I was confused. A miracle? Sure, I guess I expected a miracle—in the same way that when I went to the doctor's office for an ear infection they prescribed me a “miraculous” combination of drugs that got rid of my infection. Isn't that just how treatment worked? But mindfulness, I learned, was a profoundly different approach. The counselor explained patiently that using mindfulness methods like awareness, meditation and breathing, we could change our relationship with anxiety, rather than trying to banish it completely.
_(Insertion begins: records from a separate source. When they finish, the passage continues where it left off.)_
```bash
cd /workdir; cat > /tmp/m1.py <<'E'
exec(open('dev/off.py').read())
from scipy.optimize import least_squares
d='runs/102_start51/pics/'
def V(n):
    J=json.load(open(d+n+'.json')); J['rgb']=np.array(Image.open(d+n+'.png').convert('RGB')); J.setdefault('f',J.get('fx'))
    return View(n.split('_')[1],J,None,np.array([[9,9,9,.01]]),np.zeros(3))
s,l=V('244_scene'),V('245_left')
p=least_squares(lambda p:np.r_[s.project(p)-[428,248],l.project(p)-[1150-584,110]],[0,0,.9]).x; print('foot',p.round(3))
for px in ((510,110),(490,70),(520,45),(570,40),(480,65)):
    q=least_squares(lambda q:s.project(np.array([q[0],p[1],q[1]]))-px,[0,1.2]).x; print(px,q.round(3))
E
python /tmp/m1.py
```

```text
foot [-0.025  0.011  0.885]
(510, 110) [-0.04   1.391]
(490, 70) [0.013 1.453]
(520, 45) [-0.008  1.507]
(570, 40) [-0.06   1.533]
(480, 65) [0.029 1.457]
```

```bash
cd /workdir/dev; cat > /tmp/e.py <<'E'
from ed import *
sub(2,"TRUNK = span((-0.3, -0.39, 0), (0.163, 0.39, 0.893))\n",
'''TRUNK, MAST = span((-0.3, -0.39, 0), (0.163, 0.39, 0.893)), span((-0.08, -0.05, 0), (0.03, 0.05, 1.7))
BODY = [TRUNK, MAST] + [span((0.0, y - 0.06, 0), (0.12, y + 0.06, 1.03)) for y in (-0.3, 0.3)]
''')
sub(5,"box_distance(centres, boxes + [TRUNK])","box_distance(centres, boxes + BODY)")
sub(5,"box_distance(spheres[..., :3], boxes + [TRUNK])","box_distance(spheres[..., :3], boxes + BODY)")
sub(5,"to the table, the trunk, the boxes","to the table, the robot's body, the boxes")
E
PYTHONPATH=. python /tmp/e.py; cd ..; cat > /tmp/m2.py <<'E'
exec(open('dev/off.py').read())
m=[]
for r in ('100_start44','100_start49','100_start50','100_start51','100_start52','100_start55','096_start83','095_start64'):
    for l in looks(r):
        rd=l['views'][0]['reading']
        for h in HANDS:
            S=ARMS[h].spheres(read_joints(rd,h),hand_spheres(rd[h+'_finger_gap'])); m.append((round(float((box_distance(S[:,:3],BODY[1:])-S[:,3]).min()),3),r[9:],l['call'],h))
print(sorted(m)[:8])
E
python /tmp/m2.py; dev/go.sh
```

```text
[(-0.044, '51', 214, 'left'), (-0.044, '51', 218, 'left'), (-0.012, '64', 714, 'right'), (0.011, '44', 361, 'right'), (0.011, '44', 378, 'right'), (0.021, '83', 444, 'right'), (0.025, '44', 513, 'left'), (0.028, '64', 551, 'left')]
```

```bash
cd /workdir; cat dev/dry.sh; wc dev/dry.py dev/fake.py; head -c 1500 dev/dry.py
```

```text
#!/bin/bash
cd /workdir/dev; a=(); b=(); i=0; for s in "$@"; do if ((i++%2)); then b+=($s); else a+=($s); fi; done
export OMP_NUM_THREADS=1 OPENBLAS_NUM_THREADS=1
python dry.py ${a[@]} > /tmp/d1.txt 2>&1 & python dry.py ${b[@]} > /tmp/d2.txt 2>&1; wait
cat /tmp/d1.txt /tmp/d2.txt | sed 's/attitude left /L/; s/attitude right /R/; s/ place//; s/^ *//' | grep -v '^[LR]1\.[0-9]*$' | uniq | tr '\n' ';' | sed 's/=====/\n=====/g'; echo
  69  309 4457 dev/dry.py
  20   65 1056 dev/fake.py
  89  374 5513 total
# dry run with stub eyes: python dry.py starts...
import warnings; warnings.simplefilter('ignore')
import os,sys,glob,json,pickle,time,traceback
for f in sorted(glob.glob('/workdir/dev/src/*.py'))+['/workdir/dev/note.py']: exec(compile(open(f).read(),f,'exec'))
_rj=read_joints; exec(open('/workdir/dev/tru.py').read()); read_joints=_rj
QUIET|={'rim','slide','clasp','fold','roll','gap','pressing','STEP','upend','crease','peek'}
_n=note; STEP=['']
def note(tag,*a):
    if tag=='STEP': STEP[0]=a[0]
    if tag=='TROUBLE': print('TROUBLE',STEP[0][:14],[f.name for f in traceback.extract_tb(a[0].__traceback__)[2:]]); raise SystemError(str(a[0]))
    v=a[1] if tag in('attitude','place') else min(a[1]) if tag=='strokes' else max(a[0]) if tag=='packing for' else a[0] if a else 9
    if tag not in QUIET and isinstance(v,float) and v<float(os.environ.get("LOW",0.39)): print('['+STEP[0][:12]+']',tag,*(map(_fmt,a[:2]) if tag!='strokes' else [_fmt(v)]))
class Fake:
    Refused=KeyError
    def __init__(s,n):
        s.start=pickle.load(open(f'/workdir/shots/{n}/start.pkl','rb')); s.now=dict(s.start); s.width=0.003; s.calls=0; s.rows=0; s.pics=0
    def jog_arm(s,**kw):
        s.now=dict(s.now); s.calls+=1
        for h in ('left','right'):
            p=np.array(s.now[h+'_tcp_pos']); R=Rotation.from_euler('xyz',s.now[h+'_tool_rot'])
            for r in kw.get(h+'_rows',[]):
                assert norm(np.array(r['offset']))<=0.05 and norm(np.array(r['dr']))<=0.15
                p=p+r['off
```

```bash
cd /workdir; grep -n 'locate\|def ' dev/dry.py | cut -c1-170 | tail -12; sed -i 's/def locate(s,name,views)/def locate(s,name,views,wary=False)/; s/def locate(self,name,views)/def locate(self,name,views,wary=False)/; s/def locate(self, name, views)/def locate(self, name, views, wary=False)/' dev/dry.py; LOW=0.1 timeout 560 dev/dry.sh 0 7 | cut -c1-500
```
That was not the answer I wanted to hear. Immediately, I thought of that scene in the movie The Breakup where Jennifer Aniston and Vince Vaughn are fighting about cleaning up after a party. “I want you to want to do the dishes,” she snaps, and he explodes back at her, “Why would I want to do the dishes?!” That's exactly how I felt. Why would I want to coexist with my anxiety? Why couldn't I just get rid of it forever, like any other kind of medical problem?

Most patients who go in for anxiety treatment have similar complaints, says Andrea Quinn, interim director at the Center for Psychological Studies at Rutgers University. “It can be a hard sell and it's not an easy treatment,” she tells me. “Clients come in and they think the anxiety will just go away. We have to say to them, no, the treatment we want you to do involves decreasing your avoidance of the thing you're terrified of and experiencing that anxiety. People are generally not sold.”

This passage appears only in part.